Sometimes, Ted goes into town and he calls his mom on an old payphone, one that regularly steals his coins.  He usually calls to demand money because Ted is incapable of holding down a job.  Ted yells at his mom, blaming her for his lack of social skills and sexual experience.  Ted swears that he will never again speak to his brother.  Later, Ted calls his brother to beg for money and swears that he will never again speak to their mother.  When he’s not in front of the payphone, he can be found buying tools at the local hardware store.  He also sometimes goes out so that he can peep through windows and point his rifle at anyone who he sees.  He gets especially upset when he sees a man and woman about to make love.  Little seems to anger Ted more than knowing that there are actually happy people in the world.

In short, Ted Kaczynski is a loser, an incel who is bitter about having never been able to get his once promising life together.  He hates everyone, with the exception of the always-sympathetic girlfriend who pops up in his fantasies.  Every loser needs someone or something to blame and Ted challenges his self-loathing and his sexual frustration into rage against modern society.  When he first appears in the film, Ted has already made his first bomb.  As the film progresses, he starts to send his bombs out.  Some, he mails.  Some, he leaves sitting in front of computer stores and university buildings.  Eventually, he becomes the most wanted man in the country but Ted has an offer to make to the authorities.  If they just let him publish his manifesto, he’ll call of his reign of terror….

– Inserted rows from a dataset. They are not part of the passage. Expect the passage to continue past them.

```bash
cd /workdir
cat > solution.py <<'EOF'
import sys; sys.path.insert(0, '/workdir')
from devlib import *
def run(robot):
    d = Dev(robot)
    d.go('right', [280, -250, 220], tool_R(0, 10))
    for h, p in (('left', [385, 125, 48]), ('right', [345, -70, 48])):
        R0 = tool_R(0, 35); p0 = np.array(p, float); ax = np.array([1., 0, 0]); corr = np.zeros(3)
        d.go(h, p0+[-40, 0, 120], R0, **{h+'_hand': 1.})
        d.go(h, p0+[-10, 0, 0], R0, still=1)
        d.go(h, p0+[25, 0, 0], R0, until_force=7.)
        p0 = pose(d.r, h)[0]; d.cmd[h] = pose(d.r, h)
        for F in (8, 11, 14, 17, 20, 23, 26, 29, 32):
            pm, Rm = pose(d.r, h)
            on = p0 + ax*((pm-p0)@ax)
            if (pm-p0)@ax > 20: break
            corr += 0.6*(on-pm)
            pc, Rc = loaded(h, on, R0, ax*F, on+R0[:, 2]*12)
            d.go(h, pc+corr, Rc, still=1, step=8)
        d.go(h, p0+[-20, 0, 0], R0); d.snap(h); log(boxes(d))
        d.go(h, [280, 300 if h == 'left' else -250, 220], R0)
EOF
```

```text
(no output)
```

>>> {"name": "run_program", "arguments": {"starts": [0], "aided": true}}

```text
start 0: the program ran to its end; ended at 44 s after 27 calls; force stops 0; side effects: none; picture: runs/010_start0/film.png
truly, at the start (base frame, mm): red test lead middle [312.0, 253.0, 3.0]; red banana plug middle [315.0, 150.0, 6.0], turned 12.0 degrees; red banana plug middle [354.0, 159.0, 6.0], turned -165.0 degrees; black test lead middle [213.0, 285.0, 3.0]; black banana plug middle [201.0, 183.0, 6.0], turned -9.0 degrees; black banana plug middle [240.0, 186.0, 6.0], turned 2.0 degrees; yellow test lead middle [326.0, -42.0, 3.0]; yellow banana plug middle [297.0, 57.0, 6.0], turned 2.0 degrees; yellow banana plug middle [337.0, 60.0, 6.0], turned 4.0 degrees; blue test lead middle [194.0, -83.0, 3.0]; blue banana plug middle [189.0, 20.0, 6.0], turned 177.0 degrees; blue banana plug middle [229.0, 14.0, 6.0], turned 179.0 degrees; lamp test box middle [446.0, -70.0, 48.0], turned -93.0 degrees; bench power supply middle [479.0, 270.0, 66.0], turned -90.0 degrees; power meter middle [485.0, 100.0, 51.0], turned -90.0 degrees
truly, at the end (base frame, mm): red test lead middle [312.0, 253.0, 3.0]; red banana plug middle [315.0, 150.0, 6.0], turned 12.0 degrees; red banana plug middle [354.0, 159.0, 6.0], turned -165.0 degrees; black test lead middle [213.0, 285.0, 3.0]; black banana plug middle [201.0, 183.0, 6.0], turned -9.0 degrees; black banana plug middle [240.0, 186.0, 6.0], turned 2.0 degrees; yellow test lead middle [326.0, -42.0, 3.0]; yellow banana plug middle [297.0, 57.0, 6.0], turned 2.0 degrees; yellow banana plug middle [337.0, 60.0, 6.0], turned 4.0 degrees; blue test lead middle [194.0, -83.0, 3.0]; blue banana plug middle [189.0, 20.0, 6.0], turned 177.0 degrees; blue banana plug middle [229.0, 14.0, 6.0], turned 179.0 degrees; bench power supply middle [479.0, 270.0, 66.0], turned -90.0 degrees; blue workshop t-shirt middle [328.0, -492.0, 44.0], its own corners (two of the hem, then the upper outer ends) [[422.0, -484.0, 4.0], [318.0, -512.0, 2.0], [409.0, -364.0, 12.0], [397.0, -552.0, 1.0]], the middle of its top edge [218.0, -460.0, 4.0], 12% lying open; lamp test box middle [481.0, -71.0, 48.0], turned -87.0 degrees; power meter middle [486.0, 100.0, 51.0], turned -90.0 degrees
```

Ted K tells the story of Kaczynski’s life in Montana, often using passages lifted straight from Kaczynski’s journals to illustrate his inner thoughts.  It’s an interesting film because, on the one hand, it’s clearly sympathetic to Kaczynski’s feelings about technology.  The film starts with a slow motion shot that makes the snowmobiles plowing through Montana wilderness look like an invading, faceless army.  Shots of blissful and silent nature are contrasted with shots of lumber mills, airplanes, and humming electrical wires.  On the other hand, the film never makes the mistake of trying to turn Kaczynski himself into a heroic character.  Ted is a creep from the minute that he first appears and he assures us in his own words that his main goal is to get revenge on a world that he feels has rejected him.  He’s a misogynist who alienates everyone that he meets and who tries to hide his insecurity behind a projected air of arrogance.  There are a few scenes in which Ted lowers his mask just enough to reveal his loneliness and that he’s someone who is incapable of understanding how communication works.  He desperately wants to be able to talk to people and have someone in his life but he doesn’t know how to do it.  His natural awkwardness gets in the way every time.  Ted turns his anger out on the world.  He may claim that he’s angry with what technology had done to society but the truth of the matter is that he’s angry at a world that has passed him by.  Retreating to a cabin to seek enlightenment is charming when someone is in their 20s but far less impressive when that person is nearly 40.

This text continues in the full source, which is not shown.